The Tribe won the Nespresso Grand Prize, as well as the France 4 Visionary Award, and the Gan Foundation Support for Distribution Award in the Critics' Week at the 2014 Cannes Film Festival.

Considered the frontrunner to represent Ukraine for the Academy Award for Best Foreign Language Film at the 87th Academy Awards, there was controversy over alleged conflict of interest during the voting process after the drama The Guide was chosen instead.

==Plot==
A teenage boy, Serhiy, arrives at a boarding school for the deaf.
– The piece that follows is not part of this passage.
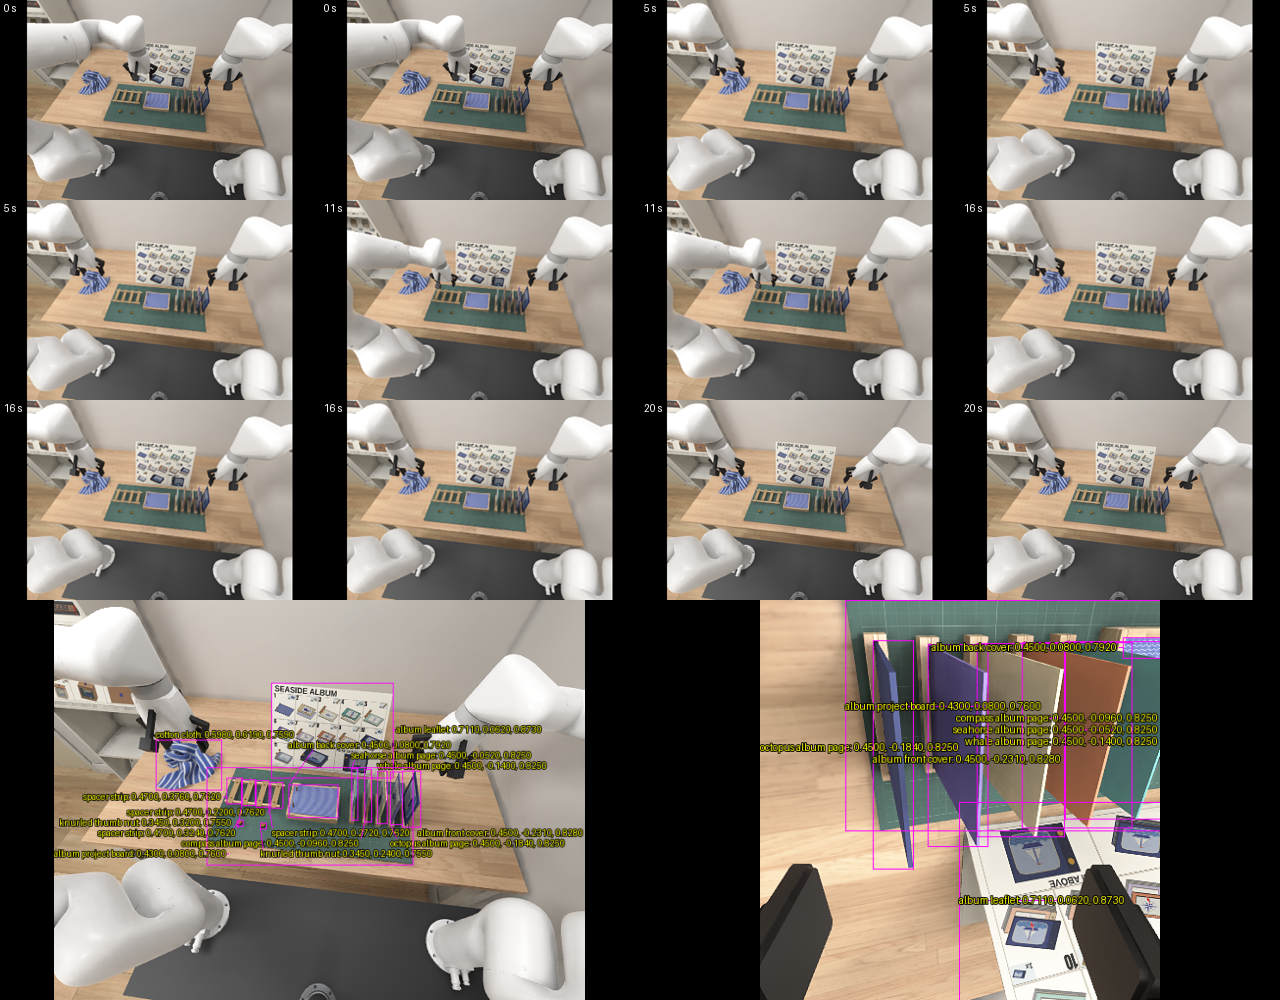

There he tries to find his place in the hierarchy of the academic community, which operates like a Gang ruled by the King of the group. Their squad participates in acts of violence, robbery, sex and prostitution. When one of the boys who helps in pimping two girls from the school gets crushed by a truck, Serhiy takes his place. He falls in love with one of the girls, Anya, whom he impregnates. Serhiy finds a purse on a train which he steals, giving the money to Anya for a makeshift abortion. Some time later, Serhiy follows one of the teachers home, knocks him unconscious, and robs him, giving the substantial sum to Anya and then raping her. One of the gangmasters prepare to send the two girls to Italy, but Serhiy ruins Anya's passport and is eventually beaten by King and his gang. Serhiy later retaliates by crushing their heads with their nightstands in their sleep.

==Cast==
- Hryhoriy Fesenko as Serhiy
- Yana Novikova as Anya
- Roza Babiy as Svetka
- Yaroslav Biletskiy
- Oleksandr Dsiadevych as Gera
- Ivan Tishko as Makar
- Oleksandr Osadchyi as King
- Oleksandr Sydelnykov as Shnyr
- Oleksandr Panivan as Woodwork Teacher
- Kyrylo Koshek as Sponsor
- Maryna Panivan as Nora
- Tetiana Radchenko as Principal
- Liudmyla Rudenko as History Teacher
- Sasha Rusakov
- Denys Hruba
- Dania Bykobiy
- Lenia Pisanenko
The majority of the cast, including extras, are deaf.

==Release==
The Tribe premiered at the Cannes Film Festival on 21 May 2014 in Cannes, France, where it opened in the oldest parallel section of the festival, Critics' Week, "blowing away" critics and audiences alike, before screening at the Locarno International Film Festival as a special screening for the Jury on 12 August, the Sarajevo Film Festival as the part of the Kinoscope section on 19 August, opening the Toronto International Film Festival on 9 September as part of the Discovery section, the London Film Festival on 15 October, and the Denver International Film Festival on 15 November 2014.

===Theatrical run===
Prior to The Tribes Cannes Critics' Week selection, Paris-based Alpha Violet, picked up the film.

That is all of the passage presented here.